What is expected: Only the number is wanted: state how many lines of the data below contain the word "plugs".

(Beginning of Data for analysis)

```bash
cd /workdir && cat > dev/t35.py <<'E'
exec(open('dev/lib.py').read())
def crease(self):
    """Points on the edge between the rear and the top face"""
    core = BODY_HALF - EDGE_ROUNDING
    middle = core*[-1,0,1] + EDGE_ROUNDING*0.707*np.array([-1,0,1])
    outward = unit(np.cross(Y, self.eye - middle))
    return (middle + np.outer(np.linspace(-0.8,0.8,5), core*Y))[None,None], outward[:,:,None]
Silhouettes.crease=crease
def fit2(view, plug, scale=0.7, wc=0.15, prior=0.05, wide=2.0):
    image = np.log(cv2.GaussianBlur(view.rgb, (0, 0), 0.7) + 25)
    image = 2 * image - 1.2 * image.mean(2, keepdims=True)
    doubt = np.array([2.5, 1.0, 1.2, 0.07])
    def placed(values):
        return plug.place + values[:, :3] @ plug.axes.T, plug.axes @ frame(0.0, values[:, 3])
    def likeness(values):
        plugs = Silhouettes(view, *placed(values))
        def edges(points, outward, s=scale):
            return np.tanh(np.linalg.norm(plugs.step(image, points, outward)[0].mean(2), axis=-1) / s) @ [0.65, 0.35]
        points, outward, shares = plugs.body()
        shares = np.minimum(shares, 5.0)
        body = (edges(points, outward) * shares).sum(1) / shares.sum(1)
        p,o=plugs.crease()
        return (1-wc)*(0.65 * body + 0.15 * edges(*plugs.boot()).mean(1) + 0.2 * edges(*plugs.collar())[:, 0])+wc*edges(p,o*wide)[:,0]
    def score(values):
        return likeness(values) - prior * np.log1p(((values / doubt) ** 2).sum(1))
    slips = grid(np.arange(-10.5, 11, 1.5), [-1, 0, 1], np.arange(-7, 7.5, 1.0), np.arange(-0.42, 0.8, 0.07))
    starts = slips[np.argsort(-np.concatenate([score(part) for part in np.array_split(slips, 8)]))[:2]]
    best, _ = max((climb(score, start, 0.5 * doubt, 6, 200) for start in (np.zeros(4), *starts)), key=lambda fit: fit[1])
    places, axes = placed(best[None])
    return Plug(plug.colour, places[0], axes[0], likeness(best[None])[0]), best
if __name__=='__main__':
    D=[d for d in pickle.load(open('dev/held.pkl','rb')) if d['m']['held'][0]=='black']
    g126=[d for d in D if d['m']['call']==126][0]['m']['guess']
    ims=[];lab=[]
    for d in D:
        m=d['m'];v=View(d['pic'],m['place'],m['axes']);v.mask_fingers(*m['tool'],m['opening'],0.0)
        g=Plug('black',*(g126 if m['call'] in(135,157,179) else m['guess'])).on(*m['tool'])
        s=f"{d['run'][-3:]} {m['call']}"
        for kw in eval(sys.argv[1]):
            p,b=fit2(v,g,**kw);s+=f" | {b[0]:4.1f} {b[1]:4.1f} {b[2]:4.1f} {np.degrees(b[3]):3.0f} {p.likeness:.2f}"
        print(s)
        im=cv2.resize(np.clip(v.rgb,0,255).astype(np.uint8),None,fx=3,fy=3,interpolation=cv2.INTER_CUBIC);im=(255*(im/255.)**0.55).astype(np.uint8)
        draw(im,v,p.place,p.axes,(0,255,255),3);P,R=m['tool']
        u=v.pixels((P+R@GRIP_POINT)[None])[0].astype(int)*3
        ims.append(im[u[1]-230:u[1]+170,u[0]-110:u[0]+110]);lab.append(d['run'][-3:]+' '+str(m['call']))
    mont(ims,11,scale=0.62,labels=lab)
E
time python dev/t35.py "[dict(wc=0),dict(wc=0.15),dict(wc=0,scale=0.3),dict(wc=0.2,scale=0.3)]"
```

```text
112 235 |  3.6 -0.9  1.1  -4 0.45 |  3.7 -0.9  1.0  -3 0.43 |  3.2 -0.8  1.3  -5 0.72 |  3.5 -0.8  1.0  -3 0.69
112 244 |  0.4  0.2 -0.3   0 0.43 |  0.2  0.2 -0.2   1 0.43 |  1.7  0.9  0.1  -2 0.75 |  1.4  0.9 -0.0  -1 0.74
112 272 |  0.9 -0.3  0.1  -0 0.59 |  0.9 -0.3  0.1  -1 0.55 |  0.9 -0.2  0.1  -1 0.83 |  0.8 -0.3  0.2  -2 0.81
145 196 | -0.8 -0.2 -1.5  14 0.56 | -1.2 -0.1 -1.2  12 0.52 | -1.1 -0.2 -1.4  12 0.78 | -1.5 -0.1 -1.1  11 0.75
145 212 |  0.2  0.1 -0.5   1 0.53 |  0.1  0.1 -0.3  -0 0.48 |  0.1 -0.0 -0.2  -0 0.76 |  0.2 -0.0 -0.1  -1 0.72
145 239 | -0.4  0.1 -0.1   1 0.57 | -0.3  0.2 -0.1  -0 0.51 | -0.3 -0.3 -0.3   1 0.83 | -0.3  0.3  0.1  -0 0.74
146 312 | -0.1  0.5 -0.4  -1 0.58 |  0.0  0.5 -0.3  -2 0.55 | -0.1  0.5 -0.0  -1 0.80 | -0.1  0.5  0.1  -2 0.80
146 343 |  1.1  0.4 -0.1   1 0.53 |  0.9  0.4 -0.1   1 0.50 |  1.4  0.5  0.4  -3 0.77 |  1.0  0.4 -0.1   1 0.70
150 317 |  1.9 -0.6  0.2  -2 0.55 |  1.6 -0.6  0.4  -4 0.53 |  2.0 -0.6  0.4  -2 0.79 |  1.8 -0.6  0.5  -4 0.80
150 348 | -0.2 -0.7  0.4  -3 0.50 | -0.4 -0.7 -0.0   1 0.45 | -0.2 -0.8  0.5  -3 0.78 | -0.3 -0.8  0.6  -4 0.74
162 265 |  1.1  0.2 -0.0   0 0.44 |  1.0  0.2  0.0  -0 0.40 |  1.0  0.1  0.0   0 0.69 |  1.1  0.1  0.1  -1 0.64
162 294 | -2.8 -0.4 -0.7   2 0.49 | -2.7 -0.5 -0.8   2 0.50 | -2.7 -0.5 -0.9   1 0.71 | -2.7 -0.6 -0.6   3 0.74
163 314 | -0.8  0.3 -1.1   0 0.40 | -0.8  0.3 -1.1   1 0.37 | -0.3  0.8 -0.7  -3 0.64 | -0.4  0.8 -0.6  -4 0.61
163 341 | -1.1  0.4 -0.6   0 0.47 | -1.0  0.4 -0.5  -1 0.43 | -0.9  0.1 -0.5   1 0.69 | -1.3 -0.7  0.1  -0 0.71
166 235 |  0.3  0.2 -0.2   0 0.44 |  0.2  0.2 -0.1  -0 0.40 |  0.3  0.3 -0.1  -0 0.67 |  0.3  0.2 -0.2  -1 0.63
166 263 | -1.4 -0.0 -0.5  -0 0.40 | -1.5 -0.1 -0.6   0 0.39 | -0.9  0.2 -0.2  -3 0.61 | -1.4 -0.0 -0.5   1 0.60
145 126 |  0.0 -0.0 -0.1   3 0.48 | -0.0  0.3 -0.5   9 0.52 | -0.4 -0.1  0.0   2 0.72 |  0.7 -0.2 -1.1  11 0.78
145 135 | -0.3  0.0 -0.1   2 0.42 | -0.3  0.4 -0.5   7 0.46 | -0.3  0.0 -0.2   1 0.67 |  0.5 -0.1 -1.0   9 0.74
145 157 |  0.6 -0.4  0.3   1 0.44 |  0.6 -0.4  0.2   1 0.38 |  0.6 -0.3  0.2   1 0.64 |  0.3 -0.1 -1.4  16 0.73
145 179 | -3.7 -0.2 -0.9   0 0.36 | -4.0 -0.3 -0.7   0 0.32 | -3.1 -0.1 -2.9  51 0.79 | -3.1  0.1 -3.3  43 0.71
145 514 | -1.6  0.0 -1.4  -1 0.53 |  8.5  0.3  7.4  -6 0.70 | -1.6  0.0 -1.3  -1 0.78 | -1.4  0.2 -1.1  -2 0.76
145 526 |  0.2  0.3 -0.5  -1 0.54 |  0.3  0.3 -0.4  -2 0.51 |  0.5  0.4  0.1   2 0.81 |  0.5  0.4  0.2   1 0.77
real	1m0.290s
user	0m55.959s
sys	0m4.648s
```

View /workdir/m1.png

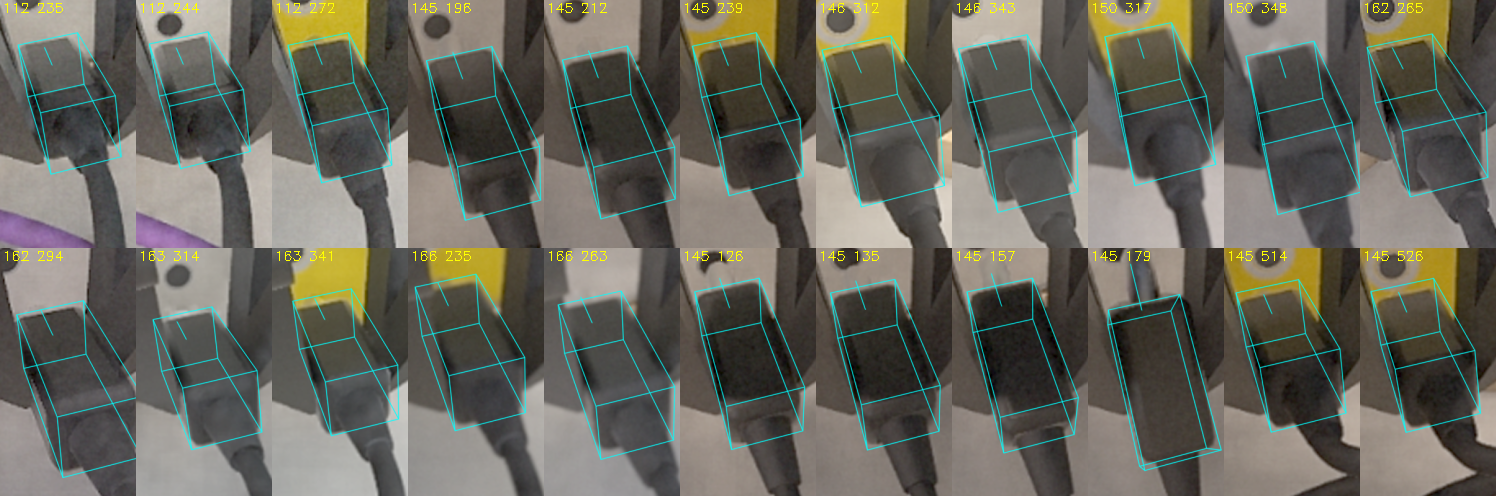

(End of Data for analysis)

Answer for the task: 5